1. An imager, comprising:

a plurality of pixels disposed on a substrate in an imaging array pattern comprising rows and columns, each of said pixels comprising a respective photosensor coupled to a respective thin film switching transistor;

a plurality of scan lines disposed at a first level with respect to said substrate along a first axis of said imaging array pattern, each row of pixels in said imaging array pattern having a respective scan line, each of said respective scan lines being coupled to a respective gate electrode in said thin film switching transistors for each pixel disposed along the respective row of pixels in said imaging array pattern;

a plurality of data lines disposed at a second level with respect to said substrate along a second axis of said imaging array pattern, each column of pixels in said imaging array pattern having a corresponding data line, each of said respective data lines being coupled to a respective readout electrode in said thin film switching transistors for each pixel disposed along the respective column of pixels in said imaging array pattern, and

a storage capacitor array comprising a plurality of capacitors disposed on the substrate, each of the plurality of capacitors comprising a first electrode, a second electrode and a dielectric disposed between the first electrode and the second electrode; the first electrode being coupled to a corresponding photosensor and a corresponding thin film switching transistor, and the second electrode coupled to a capacitor linear electrode.

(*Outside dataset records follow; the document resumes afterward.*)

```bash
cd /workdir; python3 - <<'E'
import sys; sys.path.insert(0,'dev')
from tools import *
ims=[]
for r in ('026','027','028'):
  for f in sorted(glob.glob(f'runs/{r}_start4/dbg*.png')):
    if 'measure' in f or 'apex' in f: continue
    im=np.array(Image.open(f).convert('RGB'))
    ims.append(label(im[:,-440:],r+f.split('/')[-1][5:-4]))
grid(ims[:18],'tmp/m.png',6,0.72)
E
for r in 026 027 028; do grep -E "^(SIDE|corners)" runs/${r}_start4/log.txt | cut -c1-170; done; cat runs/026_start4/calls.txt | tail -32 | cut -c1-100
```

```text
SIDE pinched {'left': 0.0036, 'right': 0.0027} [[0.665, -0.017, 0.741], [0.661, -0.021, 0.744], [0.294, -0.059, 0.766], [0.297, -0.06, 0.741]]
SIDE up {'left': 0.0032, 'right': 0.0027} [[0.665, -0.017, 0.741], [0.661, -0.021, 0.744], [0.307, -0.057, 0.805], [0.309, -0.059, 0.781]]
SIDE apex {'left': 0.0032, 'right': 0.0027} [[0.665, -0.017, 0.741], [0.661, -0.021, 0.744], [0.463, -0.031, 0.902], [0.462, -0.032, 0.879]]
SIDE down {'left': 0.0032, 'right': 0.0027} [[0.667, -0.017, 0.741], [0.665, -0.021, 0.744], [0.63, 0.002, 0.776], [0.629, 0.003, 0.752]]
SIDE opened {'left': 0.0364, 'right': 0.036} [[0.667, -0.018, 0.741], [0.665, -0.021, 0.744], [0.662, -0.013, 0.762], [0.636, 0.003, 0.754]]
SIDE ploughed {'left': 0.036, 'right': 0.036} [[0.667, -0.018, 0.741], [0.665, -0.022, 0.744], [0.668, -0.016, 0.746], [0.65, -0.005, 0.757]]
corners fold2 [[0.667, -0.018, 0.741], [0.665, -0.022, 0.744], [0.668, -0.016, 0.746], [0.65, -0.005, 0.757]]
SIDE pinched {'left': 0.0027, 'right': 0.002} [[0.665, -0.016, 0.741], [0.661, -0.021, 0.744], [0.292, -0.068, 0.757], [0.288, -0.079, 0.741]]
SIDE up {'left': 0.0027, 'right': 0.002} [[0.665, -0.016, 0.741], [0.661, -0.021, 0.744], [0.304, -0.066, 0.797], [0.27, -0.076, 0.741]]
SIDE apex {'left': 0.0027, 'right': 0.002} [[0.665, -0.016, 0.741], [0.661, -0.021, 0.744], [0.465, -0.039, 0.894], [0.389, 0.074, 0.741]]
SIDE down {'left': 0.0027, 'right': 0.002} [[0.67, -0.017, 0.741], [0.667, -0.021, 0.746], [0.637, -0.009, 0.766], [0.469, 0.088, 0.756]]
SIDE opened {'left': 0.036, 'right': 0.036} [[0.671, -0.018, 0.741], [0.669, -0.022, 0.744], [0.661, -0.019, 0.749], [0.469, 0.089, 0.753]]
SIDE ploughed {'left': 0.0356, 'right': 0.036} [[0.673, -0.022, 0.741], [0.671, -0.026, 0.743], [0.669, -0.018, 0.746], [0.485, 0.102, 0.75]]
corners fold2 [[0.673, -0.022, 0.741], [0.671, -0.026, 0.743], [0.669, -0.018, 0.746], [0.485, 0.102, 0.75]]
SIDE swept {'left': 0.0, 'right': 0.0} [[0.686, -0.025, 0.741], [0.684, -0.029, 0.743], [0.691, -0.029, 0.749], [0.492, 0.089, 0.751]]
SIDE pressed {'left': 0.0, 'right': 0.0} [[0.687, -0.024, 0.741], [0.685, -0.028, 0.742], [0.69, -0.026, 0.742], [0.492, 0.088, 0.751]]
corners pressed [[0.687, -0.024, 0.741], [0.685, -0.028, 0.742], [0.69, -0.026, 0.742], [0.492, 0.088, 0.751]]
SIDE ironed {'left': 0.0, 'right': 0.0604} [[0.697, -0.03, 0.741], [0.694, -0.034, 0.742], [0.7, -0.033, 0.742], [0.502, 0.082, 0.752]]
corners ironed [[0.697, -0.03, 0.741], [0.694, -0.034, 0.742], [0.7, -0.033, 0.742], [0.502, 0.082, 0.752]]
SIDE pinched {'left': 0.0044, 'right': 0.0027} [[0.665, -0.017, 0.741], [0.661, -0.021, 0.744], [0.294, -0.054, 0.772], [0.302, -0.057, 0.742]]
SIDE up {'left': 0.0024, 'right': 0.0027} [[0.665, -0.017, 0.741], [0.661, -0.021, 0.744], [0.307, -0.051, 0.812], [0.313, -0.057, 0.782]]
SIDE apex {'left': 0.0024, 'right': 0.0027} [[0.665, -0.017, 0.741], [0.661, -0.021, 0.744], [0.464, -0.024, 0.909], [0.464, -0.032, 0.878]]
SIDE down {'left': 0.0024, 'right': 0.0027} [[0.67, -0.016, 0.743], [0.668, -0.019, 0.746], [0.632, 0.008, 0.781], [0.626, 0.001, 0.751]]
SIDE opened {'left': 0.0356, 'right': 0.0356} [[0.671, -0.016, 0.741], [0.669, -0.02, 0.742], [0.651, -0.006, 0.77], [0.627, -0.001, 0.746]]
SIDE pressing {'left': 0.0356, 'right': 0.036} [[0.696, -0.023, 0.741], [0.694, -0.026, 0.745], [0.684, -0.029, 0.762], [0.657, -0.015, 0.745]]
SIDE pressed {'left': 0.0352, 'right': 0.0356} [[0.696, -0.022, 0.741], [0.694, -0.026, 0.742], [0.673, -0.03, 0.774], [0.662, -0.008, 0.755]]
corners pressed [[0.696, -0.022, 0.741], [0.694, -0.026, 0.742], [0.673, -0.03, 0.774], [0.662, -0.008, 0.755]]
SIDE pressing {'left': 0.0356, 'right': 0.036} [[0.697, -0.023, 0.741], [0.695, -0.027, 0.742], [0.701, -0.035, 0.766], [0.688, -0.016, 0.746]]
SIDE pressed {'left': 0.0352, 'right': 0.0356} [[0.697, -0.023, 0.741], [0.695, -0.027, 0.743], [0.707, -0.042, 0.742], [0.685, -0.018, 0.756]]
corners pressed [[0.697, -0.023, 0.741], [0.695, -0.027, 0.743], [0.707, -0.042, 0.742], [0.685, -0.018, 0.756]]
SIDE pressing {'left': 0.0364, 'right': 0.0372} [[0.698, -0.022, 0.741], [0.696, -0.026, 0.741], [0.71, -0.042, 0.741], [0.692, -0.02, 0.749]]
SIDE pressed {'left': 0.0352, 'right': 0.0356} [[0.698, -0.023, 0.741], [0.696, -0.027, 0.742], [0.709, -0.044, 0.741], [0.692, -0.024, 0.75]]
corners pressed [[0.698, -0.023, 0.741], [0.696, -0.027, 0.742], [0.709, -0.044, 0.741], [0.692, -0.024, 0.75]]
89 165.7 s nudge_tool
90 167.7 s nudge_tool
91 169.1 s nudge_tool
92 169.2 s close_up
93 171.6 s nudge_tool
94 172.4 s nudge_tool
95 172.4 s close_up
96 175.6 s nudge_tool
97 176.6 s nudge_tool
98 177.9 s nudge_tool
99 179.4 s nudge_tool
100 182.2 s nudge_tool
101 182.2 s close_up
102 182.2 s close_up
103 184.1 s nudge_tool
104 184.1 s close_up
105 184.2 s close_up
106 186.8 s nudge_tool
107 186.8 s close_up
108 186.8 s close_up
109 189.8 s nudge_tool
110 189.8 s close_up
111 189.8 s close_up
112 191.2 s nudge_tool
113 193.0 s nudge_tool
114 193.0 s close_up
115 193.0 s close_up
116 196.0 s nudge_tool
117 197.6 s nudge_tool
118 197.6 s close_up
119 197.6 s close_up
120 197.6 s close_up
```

2. The imager of claim 1, wherein the capacitor linear electrode is coupled to an edge of the capacitor array, wherein a voltage bias is applied to the edge of the array.

3. The imager of claim 1, further comprising a plurality of bridges coupled between adjacent linear capacitor electrodes for redundancy.

4. The imager of claim 1, further comprising a plurality of narrow electrodes under a plurality of intersection points, the plurality of intersections points corresponding to the point of intersection between the plurality of data lines and the plurality of scan lines and the point of intersection between the plurality of data lines and the plurality of bridges.

5. The imager of claim 1, wherein the plurality of linear electrodes are parallel to the plurality of data lines to minimize transient currents during a data read operation by the imaging device.

6. The imager of claim 1, wherein each one of the linear electrodes disposed under a corresponding one of the plurality of scan lines are split into two parallel electrodes for redundancy.

7. The imager of claim 1, wherein the plurality of data lines is electrically insulated from the plurality of scan lines.

8. The imager of claim 1, wherein the second electrode comprises the capacitor linear electrode.

9. The imager of claim 1, wherein the imager is an x-ray imager.